The fourth step is a step of causing the reduction reaction,
The above reduction reaction is, according to claim 2 or 7, characterized in that caused by a voltage applied between the the source electrode or the drain electrode, a counter electrode in contact with an electrolyte solution with the source electrode or said drain electrode The manufacturing method of the organic-semiconductor device of description.
A method of manufacturing an organic semiconductor device having a p-type organic transistor and an n-type organic transistor,
A first step of forming a gate insulating layer on the gate electrode;
a second step of forming a source electrode and a drain electrode constituting the p-type organic transistor and a source electrode and a drain electrode constituting the n-type organic transistor on the gate insulating layer;
A third step of forming a material layer made of a material or molecule having an electric dipole moment on the source electrode and the drain electrode;
The material layer above the source electrode of the p-type organic transistor and the material layer above the drain electrode of the n-type organic transistor, or the material layer above the drain electrode of the p-type organic transistor and the source of the n-type organic transistor The material of the material layer on the electrode or the direction of the electric dipole moment from the negative electrode to the positive electrode of the molecule is reversed, and the p-type injection improving layer and the n-type organic transistor are formed on the source electrode of the p-type organic transistor.

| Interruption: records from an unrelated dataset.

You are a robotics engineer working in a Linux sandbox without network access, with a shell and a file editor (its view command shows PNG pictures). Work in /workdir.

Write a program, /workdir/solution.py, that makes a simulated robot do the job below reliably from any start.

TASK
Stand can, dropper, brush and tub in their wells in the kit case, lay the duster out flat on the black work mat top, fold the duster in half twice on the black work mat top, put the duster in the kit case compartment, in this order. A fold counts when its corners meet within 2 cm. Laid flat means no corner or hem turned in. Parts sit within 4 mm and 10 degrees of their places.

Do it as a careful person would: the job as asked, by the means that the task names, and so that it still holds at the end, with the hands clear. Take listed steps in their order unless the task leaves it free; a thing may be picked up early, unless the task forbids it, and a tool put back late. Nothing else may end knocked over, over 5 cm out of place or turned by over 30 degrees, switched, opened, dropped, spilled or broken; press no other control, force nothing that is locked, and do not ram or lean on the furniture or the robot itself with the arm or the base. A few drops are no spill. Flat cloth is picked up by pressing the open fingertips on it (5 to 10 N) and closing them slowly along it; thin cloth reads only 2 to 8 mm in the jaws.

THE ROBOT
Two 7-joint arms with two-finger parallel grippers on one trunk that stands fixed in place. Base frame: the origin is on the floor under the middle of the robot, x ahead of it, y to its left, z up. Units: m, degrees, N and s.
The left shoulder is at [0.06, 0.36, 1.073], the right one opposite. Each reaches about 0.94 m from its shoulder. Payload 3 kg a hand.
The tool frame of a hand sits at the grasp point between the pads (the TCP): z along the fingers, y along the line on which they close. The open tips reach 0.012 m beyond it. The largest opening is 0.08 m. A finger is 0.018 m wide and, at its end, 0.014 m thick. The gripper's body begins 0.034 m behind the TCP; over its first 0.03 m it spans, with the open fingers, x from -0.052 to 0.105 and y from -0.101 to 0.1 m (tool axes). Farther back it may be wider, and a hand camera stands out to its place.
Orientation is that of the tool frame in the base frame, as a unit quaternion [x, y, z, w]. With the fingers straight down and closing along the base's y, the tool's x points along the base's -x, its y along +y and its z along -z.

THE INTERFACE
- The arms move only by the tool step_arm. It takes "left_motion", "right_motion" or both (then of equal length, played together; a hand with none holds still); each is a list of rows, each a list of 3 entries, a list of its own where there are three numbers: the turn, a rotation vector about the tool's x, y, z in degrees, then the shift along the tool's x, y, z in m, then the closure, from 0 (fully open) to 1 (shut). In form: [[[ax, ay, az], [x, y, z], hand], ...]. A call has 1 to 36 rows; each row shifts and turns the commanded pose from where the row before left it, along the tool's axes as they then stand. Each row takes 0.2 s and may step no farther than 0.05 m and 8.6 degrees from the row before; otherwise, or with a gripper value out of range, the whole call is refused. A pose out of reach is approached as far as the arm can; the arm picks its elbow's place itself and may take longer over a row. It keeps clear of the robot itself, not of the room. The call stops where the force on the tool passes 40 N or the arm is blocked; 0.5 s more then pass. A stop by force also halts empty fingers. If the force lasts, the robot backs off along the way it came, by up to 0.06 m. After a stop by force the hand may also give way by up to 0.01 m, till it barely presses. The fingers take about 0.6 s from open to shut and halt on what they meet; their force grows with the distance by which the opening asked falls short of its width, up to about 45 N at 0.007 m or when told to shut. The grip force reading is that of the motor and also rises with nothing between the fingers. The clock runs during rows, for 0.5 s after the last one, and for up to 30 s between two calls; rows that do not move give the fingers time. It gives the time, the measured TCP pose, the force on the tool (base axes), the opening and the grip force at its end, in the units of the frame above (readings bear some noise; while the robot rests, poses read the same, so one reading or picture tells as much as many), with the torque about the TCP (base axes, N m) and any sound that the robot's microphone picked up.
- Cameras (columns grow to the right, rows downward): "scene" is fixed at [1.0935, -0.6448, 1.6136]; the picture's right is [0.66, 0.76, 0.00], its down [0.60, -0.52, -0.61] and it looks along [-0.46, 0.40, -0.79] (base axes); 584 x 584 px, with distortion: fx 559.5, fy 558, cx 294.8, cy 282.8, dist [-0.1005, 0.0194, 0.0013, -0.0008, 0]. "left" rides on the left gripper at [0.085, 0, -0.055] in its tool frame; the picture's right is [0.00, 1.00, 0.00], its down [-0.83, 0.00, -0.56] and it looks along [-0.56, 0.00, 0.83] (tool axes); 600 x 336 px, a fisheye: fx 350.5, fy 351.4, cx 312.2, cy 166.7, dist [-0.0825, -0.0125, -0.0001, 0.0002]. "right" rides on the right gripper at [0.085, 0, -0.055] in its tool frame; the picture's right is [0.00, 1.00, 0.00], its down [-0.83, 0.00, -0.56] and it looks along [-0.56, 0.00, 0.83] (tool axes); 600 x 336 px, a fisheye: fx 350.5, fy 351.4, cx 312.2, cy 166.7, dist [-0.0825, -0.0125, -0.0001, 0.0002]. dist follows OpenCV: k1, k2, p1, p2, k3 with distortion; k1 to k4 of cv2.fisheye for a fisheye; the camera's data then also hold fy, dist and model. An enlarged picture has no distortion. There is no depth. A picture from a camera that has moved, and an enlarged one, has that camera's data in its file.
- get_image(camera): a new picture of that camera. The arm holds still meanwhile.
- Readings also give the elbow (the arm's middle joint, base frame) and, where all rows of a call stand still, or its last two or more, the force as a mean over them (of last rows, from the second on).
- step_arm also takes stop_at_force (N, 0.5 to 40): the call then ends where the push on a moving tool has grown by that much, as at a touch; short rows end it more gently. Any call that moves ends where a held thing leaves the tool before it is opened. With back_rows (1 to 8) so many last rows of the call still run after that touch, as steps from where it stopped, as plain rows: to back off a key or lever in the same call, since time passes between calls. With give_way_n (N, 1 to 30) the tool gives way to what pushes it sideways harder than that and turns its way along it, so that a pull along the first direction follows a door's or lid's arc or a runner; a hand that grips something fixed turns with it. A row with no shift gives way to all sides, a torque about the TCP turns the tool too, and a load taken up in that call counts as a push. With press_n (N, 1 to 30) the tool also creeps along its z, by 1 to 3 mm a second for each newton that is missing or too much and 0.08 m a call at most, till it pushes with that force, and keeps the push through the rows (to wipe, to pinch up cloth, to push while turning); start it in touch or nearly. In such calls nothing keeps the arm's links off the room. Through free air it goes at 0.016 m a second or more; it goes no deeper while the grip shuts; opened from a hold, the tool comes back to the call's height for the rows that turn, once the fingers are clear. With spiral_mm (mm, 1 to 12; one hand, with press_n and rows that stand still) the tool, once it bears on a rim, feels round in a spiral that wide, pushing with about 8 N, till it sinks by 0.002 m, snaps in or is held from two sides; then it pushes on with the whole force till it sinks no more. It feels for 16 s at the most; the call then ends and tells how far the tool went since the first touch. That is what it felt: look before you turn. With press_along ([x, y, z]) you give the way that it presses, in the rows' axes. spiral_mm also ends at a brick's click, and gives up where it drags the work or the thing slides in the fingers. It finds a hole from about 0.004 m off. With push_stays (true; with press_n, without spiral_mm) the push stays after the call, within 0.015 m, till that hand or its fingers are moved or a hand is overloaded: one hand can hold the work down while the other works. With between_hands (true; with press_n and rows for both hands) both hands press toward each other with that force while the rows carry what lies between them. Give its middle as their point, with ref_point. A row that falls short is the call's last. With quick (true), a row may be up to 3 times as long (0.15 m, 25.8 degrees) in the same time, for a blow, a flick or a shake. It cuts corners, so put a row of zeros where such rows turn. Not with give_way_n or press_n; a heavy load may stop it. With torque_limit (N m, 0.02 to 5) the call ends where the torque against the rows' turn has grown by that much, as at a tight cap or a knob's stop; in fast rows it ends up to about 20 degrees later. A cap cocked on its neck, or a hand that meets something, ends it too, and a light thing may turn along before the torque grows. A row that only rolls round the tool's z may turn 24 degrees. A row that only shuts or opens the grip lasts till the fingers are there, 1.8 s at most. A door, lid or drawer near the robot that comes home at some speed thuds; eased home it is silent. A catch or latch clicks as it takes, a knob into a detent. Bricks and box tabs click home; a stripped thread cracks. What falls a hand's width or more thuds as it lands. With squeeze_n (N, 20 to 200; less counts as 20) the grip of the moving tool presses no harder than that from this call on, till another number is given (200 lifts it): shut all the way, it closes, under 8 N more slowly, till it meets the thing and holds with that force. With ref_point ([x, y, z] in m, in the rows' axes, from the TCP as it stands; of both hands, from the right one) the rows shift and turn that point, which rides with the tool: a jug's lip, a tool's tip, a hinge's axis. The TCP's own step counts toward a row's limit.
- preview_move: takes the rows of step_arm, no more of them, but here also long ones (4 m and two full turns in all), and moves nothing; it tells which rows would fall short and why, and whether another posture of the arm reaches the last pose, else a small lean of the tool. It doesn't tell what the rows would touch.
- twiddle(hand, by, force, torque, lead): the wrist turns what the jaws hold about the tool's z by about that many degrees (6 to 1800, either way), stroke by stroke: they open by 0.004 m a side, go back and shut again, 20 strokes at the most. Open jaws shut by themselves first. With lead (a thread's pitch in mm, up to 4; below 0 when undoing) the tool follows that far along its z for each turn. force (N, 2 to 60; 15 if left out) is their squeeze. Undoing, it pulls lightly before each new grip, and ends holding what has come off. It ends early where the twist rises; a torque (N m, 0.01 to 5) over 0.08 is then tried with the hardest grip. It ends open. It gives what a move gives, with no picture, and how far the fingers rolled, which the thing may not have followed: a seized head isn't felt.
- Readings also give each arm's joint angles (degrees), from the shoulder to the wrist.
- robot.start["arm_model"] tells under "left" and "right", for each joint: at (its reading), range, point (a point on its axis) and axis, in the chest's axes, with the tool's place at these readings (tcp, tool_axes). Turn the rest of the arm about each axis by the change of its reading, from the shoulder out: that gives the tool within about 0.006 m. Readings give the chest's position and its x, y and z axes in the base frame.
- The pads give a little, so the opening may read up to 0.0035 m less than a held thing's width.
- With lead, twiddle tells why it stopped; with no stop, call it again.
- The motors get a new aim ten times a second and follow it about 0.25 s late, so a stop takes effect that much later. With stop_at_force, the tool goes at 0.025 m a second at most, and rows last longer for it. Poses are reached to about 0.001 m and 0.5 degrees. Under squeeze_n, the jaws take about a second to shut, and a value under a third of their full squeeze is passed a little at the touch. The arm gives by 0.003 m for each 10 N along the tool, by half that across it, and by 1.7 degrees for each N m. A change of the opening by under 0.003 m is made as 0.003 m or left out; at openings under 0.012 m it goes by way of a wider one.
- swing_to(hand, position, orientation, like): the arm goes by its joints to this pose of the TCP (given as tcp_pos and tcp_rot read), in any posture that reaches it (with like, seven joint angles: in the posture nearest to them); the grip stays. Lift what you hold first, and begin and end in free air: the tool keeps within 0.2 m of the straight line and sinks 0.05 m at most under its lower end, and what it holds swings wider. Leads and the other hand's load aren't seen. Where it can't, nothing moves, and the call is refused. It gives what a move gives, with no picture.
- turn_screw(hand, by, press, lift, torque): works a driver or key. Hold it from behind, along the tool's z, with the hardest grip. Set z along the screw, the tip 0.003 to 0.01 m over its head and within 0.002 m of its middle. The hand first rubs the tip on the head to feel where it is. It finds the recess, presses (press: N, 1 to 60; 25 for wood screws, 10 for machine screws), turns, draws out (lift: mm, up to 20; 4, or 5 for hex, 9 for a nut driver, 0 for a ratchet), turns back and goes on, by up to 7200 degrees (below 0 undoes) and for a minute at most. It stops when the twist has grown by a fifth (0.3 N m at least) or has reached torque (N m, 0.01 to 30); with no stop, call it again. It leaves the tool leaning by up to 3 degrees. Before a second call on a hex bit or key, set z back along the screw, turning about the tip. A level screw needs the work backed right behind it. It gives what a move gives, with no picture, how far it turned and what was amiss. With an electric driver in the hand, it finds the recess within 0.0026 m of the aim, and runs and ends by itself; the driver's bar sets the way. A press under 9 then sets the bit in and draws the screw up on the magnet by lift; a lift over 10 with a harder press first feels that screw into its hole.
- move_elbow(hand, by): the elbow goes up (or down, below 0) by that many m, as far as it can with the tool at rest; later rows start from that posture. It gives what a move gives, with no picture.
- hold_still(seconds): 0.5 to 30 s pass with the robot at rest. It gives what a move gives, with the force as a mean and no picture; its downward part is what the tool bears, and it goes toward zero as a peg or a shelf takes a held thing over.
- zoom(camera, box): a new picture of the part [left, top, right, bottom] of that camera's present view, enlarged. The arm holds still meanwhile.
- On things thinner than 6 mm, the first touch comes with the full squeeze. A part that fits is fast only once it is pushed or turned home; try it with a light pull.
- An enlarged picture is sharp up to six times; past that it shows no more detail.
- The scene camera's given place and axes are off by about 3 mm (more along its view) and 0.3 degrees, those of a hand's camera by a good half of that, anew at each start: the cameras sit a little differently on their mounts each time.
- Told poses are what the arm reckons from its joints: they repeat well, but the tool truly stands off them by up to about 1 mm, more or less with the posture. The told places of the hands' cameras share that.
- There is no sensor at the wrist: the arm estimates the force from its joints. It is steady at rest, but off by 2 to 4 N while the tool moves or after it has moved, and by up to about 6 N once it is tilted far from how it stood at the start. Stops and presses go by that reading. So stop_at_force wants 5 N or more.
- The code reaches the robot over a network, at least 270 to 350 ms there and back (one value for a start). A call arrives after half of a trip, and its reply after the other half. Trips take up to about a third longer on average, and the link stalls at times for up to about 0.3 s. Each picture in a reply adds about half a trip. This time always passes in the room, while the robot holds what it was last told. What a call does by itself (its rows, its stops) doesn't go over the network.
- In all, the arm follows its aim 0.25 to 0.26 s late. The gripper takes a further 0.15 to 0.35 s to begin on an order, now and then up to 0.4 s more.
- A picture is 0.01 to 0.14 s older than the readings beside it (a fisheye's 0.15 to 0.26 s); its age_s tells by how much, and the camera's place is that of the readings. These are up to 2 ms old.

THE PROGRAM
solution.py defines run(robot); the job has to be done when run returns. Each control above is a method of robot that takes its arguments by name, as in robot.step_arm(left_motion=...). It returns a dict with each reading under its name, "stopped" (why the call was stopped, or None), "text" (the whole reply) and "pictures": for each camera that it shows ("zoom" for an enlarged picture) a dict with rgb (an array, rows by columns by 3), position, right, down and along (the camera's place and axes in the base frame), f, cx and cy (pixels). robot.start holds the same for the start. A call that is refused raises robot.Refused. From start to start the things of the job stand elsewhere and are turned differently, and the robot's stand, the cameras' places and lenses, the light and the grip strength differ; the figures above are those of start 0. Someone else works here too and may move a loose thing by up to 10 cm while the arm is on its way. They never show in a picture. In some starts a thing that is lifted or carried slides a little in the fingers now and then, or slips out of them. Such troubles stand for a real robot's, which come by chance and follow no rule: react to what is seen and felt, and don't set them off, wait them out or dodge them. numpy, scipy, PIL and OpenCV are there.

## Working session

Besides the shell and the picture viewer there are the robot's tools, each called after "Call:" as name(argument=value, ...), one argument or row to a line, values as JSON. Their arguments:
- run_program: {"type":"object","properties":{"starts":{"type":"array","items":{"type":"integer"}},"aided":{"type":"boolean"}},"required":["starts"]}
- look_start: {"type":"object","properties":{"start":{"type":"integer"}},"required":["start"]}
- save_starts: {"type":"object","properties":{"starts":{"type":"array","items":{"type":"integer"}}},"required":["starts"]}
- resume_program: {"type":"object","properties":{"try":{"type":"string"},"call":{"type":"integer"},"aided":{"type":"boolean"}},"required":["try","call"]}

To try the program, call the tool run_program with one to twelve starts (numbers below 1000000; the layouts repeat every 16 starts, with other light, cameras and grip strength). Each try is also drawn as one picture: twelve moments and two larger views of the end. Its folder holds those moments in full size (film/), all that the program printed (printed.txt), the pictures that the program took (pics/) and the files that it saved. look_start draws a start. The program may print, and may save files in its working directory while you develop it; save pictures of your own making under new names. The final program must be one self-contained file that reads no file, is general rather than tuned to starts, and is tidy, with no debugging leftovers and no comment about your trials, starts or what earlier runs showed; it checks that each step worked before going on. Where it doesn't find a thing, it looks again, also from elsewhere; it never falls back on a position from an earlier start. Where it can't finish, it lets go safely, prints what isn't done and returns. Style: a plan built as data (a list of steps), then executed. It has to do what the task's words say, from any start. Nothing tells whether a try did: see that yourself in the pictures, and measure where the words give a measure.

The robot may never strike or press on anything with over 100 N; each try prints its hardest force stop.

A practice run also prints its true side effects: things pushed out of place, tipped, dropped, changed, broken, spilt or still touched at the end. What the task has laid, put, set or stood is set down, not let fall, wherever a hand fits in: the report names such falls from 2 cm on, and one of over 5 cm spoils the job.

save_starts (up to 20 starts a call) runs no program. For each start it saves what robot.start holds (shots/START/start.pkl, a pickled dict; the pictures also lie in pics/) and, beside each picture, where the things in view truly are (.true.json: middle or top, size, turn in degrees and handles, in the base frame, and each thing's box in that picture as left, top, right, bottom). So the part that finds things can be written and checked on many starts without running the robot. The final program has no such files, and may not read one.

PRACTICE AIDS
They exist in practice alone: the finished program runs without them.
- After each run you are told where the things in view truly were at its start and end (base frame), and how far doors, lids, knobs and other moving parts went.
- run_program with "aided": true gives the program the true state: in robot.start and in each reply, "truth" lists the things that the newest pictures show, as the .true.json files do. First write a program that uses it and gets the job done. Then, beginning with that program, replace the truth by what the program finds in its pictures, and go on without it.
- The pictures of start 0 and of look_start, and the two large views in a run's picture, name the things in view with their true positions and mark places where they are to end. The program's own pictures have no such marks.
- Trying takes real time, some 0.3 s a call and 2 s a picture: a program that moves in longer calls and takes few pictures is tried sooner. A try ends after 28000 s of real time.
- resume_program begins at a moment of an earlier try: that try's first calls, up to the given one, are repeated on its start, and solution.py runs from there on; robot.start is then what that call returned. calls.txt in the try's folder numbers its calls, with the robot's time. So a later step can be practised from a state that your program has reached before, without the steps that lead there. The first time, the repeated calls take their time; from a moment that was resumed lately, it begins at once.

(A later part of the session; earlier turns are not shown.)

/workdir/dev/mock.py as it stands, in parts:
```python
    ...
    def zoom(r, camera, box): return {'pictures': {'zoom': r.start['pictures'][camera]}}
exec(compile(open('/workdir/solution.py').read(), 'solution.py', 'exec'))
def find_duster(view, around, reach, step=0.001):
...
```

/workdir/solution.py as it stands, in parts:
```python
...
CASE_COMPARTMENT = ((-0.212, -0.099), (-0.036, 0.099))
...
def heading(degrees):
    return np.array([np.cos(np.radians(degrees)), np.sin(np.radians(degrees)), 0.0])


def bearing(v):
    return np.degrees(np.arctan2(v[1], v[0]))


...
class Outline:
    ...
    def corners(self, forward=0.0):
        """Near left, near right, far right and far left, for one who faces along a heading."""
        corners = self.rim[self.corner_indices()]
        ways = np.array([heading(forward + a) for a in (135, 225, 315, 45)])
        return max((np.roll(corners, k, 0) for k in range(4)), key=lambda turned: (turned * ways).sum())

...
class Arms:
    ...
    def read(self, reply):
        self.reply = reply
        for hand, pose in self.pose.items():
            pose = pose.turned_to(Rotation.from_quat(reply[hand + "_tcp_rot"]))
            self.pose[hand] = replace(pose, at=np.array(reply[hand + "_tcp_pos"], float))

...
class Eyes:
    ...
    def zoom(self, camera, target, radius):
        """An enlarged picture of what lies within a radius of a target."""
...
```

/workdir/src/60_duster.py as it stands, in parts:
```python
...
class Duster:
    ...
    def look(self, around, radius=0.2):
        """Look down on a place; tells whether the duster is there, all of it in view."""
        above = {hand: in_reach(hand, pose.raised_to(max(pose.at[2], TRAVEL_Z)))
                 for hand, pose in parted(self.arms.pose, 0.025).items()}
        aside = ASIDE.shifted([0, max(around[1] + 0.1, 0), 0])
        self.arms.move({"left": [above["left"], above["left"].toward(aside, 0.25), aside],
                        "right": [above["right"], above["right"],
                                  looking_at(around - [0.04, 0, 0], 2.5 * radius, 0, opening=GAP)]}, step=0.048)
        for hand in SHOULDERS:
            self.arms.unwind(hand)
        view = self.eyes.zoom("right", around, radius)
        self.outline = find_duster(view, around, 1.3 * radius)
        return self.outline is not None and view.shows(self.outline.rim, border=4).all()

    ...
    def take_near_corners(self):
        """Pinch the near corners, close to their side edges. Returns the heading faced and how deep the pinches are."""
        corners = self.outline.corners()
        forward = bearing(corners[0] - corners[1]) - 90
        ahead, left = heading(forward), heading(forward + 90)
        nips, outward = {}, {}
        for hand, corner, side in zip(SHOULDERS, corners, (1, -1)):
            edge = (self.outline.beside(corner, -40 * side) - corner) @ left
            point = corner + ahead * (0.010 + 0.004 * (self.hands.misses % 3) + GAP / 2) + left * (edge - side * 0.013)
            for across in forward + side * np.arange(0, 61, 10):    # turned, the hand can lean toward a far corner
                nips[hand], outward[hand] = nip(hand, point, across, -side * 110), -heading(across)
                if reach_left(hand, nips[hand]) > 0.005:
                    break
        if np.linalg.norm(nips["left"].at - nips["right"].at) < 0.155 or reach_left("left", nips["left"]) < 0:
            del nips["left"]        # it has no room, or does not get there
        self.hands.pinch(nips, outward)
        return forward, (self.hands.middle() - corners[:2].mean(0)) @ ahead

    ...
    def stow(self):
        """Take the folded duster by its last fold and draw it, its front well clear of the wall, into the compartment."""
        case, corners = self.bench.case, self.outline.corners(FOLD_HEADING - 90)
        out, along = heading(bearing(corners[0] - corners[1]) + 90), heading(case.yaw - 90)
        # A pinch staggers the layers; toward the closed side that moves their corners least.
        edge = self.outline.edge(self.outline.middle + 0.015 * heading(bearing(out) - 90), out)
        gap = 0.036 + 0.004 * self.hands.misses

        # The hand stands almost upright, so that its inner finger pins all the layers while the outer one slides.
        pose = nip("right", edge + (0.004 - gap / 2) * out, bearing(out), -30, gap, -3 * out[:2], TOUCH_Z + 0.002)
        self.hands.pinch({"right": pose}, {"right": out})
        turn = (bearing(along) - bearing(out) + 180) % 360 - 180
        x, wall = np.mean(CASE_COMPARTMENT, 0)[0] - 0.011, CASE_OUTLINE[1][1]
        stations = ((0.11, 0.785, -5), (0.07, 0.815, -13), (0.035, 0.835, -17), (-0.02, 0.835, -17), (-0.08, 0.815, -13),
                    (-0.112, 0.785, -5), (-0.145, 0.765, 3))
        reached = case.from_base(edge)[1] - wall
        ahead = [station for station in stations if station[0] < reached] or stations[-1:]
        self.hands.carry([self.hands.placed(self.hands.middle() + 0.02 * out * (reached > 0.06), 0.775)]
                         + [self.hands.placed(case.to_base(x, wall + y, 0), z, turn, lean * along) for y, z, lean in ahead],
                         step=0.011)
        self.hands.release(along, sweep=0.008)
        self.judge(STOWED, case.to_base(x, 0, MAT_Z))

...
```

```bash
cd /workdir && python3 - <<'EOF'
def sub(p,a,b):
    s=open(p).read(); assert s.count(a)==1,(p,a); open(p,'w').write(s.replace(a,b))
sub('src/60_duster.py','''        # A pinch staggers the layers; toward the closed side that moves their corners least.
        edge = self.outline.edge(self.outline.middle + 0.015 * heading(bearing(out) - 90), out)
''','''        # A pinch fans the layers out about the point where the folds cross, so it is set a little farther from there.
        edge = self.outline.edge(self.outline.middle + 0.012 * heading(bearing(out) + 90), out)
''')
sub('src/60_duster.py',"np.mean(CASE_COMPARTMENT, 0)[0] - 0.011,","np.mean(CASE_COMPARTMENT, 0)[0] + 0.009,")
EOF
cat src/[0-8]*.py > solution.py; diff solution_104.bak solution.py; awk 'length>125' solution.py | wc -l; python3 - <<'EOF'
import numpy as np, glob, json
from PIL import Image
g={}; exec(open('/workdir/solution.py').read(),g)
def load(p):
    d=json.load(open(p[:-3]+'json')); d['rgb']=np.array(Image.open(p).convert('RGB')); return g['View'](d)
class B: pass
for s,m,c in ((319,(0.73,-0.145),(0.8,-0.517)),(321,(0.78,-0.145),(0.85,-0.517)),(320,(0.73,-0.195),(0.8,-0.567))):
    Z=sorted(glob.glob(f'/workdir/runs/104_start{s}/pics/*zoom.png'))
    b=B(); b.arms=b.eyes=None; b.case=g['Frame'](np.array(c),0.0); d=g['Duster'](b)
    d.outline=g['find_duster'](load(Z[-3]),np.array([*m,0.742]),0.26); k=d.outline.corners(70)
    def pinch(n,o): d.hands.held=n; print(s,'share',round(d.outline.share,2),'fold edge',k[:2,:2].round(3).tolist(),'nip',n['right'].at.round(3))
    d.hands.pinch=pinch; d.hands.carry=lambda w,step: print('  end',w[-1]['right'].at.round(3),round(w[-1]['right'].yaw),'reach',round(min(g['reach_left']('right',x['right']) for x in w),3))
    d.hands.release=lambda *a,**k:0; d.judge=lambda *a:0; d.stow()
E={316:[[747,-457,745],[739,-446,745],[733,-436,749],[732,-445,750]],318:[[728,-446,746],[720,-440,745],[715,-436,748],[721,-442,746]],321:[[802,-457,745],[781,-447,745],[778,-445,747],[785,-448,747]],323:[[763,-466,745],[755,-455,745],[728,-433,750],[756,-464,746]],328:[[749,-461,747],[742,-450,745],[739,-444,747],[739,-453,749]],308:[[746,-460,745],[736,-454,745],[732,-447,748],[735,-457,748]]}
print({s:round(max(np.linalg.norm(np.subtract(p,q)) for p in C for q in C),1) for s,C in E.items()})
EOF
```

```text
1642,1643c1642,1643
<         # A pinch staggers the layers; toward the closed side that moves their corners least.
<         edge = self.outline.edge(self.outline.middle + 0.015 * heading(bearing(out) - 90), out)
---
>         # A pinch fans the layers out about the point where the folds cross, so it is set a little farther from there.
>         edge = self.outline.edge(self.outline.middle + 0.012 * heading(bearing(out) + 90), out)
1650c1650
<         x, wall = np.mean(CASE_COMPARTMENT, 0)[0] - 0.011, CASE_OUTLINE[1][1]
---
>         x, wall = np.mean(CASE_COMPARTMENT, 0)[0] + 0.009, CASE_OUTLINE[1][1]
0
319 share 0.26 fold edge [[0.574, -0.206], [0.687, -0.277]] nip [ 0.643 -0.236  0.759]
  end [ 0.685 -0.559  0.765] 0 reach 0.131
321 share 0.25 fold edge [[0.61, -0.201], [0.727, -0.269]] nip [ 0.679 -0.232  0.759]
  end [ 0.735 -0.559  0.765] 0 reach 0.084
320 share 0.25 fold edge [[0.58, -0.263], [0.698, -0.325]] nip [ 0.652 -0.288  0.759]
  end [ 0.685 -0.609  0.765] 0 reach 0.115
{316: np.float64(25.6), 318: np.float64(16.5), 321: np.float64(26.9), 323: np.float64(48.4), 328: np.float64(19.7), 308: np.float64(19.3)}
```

A fourth type in which an n-type extraction improving layer is provided on the drain electrode, and a p-type extraction improving layer is provided on the drain electrode of the p-type organic transistor and an n-type injection improving layer is provided on the source electrode of the n-type organic transistor. Process,
and a fifth step of forming an organic semiconductor layer in contact with the injection improving layer and the extraction improving layer of the p-type organic transistor and an organic semiconductor layer in contact with the injection improving layer and the extraction improving layer of the n-type organic transistor. A method of manufacturing an organic semiconductor device characterized by the above.
The material layer above the source electrode of the p-type organic transistor and the material layer above the drain electrode of the n-type organic transistor, or the material layer above the drain electrode of the p-type organic transistor and the source of the n-type organic transistor The above material layer on the electrode is combined with any one of oxidation reaction, reduction reaction, photochemical reaction, photooxidation reaction, and photoreduction reaction, or a plurality of these reactions. 14. The method of manufacturing an organic semiconductor device according to claim 13, wherein a reaction is caused to reverse the direction of the electric dipole moment of the material layer.
The method of manufacturing an organic semiconductor device according to any one of claims 1 to 14, wherein, in the second step, the source electrode and the drain electrode are formed using the same material.